- Directed by: Santosh Rai Pathaje
- Written by: Santosh Rai Pathaje
- Produced by: S V Babu
- Starring: Prem Kumar Mallika Kapoor Tejaswini Prakash
- Cinematography: Chandrashekhar
- Edited by: Suresh Urs
- Music by: R P Patnaik
- Release date: 8 August 2007;
- Country: India
- Language: Kannada

= Savi Savi Nenapu =

Savi Savi Nenapu (ಸವಿ ಸವಿ ನೆನಪು) is a 2007 Indian Kannada film starring actor Prem and Mallika Kapoor.
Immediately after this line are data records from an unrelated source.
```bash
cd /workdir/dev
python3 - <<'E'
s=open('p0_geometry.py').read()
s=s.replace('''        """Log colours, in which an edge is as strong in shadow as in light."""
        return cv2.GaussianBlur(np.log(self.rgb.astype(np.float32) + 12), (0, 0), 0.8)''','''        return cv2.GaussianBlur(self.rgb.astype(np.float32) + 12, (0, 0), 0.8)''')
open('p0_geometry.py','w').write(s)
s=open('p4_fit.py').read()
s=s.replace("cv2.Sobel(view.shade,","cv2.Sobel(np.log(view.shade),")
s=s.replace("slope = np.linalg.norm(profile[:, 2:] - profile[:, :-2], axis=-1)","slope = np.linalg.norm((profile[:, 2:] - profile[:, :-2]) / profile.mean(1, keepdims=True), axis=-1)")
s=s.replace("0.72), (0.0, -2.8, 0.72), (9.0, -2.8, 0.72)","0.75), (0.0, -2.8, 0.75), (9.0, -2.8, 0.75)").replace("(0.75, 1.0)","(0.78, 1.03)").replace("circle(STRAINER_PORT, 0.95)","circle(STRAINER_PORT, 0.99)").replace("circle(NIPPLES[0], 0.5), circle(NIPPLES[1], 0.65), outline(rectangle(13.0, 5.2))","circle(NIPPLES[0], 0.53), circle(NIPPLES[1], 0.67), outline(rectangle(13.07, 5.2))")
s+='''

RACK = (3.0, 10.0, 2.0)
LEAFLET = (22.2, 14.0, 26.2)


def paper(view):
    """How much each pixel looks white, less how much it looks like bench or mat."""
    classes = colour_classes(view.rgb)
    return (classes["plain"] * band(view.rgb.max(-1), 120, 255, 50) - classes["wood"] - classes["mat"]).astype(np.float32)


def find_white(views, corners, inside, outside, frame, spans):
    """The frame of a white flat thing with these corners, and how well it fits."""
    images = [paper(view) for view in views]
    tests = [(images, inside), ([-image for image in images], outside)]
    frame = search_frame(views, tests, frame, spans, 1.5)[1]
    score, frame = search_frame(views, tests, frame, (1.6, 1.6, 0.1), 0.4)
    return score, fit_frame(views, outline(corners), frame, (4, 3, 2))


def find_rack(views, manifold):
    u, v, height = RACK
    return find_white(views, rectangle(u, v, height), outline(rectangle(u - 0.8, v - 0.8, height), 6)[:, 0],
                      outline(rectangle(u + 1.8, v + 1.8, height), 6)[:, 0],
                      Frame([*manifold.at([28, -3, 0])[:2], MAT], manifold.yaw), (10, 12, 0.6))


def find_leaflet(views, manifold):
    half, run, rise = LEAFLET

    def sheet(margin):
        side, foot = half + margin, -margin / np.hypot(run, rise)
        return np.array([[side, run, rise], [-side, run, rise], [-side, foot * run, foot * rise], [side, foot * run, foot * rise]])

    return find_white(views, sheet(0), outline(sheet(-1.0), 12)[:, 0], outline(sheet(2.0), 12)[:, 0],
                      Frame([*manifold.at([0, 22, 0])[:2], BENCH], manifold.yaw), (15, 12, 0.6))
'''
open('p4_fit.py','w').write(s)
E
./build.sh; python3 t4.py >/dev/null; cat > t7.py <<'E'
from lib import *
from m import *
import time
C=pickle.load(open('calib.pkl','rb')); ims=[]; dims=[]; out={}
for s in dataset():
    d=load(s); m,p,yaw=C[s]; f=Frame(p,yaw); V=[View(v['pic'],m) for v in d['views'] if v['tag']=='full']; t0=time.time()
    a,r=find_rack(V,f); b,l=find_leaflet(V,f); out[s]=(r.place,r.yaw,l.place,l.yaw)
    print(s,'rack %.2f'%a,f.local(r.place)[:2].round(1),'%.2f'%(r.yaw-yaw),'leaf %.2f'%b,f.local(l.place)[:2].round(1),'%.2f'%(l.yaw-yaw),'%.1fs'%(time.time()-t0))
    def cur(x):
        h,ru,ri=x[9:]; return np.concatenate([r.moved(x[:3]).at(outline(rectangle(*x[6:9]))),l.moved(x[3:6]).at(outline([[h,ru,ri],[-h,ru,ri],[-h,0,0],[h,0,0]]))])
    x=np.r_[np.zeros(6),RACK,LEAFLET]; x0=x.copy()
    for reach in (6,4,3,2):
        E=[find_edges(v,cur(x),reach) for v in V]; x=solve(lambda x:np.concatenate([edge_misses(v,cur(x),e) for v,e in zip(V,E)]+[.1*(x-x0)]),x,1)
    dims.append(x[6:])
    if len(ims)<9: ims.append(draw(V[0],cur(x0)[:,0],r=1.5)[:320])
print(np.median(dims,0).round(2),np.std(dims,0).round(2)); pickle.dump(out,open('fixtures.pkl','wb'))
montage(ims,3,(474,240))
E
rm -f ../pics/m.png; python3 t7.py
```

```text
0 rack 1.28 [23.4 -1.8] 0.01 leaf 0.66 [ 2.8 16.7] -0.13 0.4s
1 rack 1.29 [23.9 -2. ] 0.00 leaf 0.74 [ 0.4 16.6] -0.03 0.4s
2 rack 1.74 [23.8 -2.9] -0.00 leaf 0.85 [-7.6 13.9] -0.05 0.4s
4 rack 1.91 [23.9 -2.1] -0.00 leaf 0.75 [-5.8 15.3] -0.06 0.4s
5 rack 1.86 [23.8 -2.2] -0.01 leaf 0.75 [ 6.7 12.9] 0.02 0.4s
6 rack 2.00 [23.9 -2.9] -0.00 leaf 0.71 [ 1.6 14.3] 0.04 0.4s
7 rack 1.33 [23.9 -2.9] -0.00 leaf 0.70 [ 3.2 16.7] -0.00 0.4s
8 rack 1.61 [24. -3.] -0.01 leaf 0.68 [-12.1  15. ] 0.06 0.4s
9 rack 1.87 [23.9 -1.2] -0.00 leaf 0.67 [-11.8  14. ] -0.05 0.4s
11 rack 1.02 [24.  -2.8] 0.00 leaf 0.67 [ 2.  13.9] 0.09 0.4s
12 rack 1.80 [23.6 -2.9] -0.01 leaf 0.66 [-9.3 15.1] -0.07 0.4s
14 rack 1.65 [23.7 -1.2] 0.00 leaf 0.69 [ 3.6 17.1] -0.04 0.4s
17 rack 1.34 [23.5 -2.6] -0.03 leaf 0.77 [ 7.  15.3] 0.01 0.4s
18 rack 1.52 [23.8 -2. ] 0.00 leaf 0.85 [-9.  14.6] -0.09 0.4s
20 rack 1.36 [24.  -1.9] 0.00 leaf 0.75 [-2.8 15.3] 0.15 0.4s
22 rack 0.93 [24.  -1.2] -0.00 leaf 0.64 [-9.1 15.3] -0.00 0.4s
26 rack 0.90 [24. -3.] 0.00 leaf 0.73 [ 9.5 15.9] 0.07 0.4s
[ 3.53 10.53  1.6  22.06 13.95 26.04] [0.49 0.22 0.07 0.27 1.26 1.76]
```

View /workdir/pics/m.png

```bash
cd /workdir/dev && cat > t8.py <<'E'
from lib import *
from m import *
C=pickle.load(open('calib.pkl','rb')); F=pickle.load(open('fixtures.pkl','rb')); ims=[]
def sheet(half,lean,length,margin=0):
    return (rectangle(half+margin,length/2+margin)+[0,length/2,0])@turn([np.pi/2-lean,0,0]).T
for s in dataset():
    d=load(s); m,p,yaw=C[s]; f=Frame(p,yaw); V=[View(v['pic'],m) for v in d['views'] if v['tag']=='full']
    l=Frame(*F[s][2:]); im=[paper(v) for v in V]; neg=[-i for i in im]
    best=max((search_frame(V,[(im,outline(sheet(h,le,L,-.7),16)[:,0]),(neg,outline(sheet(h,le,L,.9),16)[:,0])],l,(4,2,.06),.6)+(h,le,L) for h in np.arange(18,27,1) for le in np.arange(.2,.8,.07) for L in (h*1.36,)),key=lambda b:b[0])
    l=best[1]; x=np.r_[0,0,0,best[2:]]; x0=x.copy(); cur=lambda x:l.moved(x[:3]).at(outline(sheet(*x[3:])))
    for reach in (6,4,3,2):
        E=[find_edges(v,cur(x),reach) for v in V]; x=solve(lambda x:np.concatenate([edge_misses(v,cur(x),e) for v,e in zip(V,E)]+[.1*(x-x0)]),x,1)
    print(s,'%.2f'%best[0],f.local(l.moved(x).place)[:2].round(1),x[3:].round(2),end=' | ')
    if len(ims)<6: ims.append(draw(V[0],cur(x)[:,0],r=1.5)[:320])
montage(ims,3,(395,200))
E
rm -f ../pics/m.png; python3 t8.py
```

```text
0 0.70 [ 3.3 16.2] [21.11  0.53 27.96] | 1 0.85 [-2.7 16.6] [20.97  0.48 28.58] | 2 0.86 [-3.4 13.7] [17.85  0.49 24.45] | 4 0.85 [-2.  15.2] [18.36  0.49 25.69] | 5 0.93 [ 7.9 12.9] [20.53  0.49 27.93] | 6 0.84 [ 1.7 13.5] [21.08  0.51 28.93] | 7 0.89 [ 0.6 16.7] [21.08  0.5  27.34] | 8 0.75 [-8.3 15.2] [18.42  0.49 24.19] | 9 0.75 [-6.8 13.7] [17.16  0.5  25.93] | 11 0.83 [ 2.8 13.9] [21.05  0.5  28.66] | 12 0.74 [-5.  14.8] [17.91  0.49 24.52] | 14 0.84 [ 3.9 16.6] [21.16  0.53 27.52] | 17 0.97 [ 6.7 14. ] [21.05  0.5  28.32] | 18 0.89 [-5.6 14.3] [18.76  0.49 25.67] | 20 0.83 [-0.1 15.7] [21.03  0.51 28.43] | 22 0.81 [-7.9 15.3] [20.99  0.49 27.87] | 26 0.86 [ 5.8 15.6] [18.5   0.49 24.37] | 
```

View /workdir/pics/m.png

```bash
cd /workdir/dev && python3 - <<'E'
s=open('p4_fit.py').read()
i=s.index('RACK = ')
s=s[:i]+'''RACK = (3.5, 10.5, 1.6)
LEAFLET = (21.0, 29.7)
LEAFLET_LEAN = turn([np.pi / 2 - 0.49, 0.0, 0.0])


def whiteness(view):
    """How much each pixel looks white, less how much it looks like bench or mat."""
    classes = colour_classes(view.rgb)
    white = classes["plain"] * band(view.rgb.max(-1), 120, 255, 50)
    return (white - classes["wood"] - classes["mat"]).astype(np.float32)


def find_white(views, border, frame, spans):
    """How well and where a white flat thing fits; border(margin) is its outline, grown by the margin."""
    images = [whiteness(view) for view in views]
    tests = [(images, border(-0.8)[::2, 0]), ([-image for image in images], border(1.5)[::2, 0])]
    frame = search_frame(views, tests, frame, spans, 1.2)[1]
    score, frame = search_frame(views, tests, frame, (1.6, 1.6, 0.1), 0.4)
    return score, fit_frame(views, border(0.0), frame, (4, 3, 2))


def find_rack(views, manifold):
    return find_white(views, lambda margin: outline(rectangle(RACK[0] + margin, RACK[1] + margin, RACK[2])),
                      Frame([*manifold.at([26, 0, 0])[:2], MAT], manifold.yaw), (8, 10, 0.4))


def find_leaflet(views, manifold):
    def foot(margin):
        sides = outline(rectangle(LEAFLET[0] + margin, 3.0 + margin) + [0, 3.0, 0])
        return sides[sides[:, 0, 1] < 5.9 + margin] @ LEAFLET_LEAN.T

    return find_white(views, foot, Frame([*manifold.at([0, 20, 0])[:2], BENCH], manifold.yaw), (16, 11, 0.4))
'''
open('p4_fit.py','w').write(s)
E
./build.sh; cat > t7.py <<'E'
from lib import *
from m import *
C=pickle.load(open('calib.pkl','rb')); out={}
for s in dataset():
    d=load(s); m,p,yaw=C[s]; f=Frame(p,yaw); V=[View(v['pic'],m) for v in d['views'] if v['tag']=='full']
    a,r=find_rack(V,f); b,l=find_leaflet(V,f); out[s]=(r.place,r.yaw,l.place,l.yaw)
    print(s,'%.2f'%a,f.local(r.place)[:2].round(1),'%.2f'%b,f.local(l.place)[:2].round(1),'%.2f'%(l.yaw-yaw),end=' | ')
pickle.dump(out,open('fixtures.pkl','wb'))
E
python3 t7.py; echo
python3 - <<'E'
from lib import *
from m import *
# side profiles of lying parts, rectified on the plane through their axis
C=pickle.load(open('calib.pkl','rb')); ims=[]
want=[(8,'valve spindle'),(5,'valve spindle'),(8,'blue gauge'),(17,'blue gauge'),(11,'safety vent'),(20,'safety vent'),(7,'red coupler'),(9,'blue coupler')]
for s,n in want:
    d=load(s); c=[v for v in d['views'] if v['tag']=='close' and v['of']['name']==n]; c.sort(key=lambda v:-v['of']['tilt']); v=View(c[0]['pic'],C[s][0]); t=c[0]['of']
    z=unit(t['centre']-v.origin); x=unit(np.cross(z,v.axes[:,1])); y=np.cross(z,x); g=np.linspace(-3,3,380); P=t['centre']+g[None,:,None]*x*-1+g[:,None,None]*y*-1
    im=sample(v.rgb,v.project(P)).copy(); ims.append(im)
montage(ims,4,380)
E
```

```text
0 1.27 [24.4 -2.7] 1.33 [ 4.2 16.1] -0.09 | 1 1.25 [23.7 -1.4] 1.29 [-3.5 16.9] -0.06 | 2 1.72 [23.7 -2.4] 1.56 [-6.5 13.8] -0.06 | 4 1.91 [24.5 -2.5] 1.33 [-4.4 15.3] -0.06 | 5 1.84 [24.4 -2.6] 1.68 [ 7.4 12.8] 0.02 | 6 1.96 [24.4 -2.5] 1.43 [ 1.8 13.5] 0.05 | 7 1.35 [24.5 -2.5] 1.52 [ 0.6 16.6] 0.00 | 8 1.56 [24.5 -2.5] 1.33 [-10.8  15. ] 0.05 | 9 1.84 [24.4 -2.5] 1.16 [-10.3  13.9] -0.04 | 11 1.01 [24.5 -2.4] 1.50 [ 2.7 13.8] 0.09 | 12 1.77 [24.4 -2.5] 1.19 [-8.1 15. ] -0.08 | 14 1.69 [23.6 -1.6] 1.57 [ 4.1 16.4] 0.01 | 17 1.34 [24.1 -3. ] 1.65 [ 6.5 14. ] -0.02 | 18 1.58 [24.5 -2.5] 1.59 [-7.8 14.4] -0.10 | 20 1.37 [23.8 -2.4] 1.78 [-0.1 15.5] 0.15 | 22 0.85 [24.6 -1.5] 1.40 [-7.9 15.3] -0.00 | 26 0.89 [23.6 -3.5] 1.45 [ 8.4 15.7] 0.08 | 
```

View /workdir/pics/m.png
The title of the film is based on a song from My Autograph (2005).

==Story==
Prem (played by Prem Kumar) passionately loves his classmate Preethi (Mallika Kapoor) and they get married. But destiny turns cruel towards them and Preethi passes away. Preethi's heart is transplanted to Pallavi (Tejaswini) who is also facing marital problems, as her husband is very career bound as a Model and is not able to keep Pallavi Happy. There is also a co-incidence that Pallavi's husband is identical to Prem. Prem does not want Preethi's heart to suffer and plans things in such a way that Pallavi remains happy. He impersonates himself as Pallavi's husband and spends quality time with her - which she is expecting very badly.

There comes a point when Pallavi's heart fails to adjust after transplantation and she has to be operated. Then Prem reveals about his impersonation to Pallavi's husband and he understands that all was done to keep Pallavi happy. He promises Prem that from now onwards he shall take good care of Pallavi, and try to keep her happy in life.

==Cast==
- Prem Kumar as Prem and Raj
- Mallika Kapoor as Preethi
- Tejaswini Prakash as Pallavi
- Srinath
- Tulasi Shivamani

== Soundtrack ==
R P Patnaik devised the music for this movie.

| No. | Title | Lyrics | Singer(s) | Length |
|---|---|---|---|---|
| 1. | "Saviyo Saviyo" | Nagatihalli Chandrashekar. | Sonu Nigam, Shreya Ghoshal |  |
| 2. | "Naa Nanna Nanna" |  | Karthik |  |
| 3. | "Haadu Haadu" |  | Prem |  |
| 4. | "Savi Savi Nenapu" |  | R. P. Patnaik |  |
| 5. | "Nenapu Nenapu" |  | S. P. Balasubrahmanyam |  |
| 6. | "Kanuva Notave" |  | Apoorva Sridhar |  |
| 7. | "Sooryanu Yee Divasa" |  | Rajesh, Suneetha |  |

== Reception ==
A critic from The Times of India wrote that "Slow pace of narration, unnecessary flashbacks and a dull script have marred the film". A critic from Rediff.com opined that "The question is, is a sensitive story enough to make a film interesting? The answer is a big no. The film is a yawn". B S Srivani from Deccan Herald wrote "Only Avinash has more screen time. Pathaje fails to justify why there is no good music to play for Tejaswini who is a violinist in the film. And R P Patnaik’s music fails to evoke sweet memories, except in a couple of songs".